Pois bem: fascinado pelo Fogo, o Australopiteco perguntou a outro Australopiteco: “Porra, que porcaria é esta???” ao que o outro Australopiteco respondeu, dizendo a primeira coisa que lhe veio à cabeça: “É o fogo, pá!” O Australopiteco ignorante, como não tivesse argumentos para contradizer o respondente, aceitou sem discussão: “Se tu o dizes, é porque é verdade.
Fenómeno dos fenómenos, acabamos de assistir ao nascimento de duas espécies que ainda hoje existem e que não se extinguirão facilmente: o Crente e o “Chico-esperto”, também conhecido por Chiquesperto.
Pois bem, o Crente ficou estupefacto com a resposta do Chiquesperto e passou a olhá-lo com um certo respeito. Mas a sua estupefacção não ficou por ali. Vamos ver as cenas dos próximos episódios:
Crente: – Mas, como é que tu sabes essas coisas?
Chiquesperto: – Não só sei, como tenho poder sobre o fogo.
Crente: – …poder???
Chiquesperto: – Sim, Crente. Poder. Eu posso, se quiser, fazer desaparecer este fogo. (Abro parêntesis para esclarecer que se tratava de uma fogueira minúscula, posso dizer “ridícula”).
Crente: – Calma aí, pá. Isso não é assim tão fácil. Se a gente se chegar muito para perto, isso queima. Eu não sabia o que era, pus a mão e levei com uma queimadura de segundo grau. Não estou a ver tu a destruíres isso, desculpa lá.
Sem mais uma palavra, o Chiquesperto aproximou-se da escanifrada fogueira, desapertou a braguilha ou o que fazia as vezes disso e, de costas voltadas para o crente, como se estivesse numa missa das antigas, aliviou a bexiga, apagando o mirrado lume.
Chiquesperto: – “Voilá”. Como vês, homem de pouca fé, eu sou o maior! Não sei por que duvidas (milhões de anos mais tarde, esta história viria a ser plagiada por um tal S. Tomé). E vou dizer-te mais: se quiseres ter fogo na tua caverna, para assares batatas ou estrelar ovos, tens de pagar o dízimo. E quando deixares de o pagar irei a tua casa e apagarei o fogo.

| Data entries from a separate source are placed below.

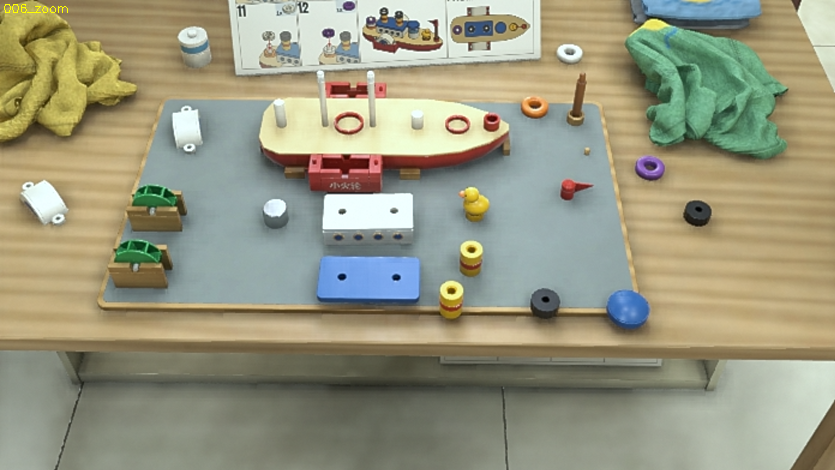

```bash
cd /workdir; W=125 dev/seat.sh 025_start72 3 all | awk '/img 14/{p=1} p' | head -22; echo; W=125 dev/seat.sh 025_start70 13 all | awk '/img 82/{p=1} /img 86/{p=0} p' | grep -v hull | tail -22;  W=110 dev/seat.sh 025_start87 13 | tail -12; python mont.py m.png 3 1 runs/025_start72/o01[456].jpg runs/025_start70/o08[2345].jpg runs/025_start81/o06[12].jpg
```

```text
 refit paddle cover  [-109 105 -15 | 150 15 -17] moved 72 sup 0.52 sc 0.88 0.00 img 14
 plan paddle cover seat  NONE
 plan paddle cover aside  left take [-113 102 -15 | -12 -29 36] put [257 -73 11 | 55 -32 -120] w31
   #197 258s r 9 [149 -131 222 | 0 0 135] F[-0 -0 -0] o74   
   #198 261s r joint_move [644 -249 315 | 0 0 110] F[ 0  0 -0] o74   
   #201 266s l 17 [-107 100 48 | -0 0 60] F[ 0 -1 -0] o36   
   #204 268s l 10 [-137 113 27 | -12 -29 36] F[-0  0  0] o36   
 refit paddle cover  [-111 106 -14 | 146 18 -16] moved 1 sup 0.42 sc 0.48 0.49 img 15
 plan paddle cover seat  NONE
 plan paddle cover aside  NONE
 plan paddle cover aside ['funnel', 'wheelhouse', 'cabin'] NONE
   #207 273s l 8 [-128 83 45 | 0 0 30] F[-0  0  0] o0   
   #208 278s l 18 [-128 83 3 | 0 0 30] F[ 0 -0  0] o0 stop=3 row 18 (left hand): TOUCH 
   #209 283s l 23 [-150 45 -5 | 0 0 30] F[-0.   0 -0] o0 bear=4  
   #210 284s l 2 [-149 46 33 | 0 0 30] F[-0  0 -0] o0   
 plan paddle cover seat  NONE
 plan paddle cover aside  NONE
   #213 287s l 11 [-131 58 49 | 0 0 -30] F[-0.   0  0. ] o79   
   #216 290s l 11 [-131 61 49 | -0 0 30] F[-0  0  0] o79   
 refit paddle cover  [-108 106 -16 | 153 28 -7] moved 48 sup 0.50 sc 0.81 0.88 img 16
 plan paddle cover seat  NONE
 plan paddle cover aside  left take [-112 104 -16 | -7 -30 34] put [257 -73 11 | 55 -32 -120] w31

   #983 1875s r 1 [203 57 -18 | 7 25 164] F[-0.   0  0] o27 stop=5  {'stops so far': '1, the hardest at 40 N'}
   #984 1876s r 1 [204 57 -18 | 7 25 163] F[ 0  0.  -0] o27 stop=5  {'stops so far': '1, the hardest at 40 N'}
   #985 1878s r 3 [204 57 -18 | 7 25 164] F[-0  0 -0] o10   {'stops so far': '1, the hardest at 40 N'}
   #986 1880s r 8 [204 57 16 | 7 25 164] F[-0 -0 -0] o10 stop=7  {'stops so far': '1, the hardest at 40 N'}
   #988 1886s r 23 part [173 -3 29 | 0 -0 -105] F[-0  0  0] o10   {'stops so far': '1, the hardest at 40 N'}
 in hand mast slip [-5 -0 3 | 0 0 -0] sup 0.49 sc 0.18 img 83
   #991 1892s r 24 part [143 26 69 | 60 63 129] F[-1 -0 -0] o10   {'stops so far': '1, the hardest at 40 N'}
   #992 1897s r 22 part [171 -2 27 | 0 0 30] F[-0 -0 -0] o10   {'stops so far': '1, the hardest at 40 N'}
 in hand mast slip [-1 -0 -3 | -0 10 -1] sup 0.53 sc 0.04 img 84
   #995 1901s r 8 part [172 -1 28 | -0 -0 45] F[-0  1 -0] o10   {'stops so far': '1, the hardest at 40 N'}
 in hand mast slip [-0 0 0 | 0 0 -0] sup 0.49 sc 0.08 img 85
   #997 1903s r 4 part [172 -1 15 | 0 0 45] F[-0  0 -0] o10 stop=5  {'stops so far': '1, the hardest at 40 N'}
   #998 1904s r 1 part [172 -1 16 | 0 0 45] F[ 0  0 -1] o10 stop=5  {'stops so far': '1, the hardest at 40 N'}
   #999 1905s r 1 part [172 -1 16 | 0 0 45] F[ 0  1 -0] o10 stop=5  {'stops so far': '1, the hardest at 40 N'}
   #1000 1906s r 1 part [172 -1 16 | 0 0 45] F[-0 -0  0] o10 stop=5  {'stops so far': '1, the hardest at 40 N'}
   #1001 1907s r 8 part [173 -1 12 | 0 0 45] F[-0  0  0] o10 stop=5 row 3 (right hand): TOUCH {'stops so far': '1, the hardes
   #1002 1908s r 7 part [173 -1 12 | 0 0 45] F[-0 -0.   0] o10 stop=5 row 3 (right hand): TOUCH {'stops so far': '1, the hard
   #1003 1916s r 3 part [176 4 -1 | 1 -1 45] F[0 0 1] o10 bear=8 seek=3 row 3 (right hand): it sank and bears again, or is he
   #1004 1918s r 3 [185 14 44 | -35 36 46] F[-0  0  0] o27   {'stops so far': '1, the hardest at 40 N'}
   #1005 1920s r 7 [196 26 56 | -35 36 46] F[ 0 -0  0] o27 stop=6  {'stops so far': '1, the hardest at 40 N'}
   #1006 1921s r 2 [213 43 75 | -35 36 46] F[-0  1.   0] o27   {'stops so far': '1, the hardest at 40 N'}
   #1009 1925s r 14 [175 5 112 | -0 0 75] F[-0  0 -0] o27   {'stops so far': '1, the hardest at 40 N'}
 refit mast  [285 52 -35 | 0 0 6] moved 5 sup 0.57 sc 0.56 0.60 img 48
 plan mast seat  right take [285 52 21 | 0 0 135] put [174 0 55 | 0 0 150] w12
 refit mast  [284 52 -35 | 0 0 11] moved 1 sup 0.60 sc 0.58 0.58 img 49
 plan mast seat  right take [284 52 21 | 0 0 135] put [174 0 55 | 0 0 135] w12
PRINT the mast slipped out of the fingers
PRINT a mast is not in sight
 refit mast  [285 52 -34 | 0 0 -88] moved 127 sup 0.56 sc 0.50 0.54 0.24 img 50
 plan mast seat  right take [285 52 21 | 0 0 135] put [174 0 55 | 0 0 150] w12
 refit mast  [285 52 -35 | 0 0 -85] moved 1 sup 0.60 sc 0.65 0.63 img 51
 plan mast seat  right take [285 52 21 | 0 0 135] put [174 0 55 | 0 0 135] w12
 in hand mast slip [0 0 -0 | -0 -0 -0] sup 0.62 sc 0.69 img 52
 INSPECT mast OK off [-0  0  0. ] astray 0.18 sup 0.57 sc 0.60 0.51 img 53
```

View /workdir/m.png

Claro que a notícia se espalhou rapidamente. Havia um Australopiteco capaz de dominar o fogo. Os Australopitecos imediatamente se reuniram e decidiram que o Chiquesperto os guiaria na senda da vida. Tudo o que ele mandasse fazer, teria de ser cumprido à letra. Incluindo o pagamento do dízimo.
Estava encontrado o primeiro Sacerdote – e os primeiros crentes.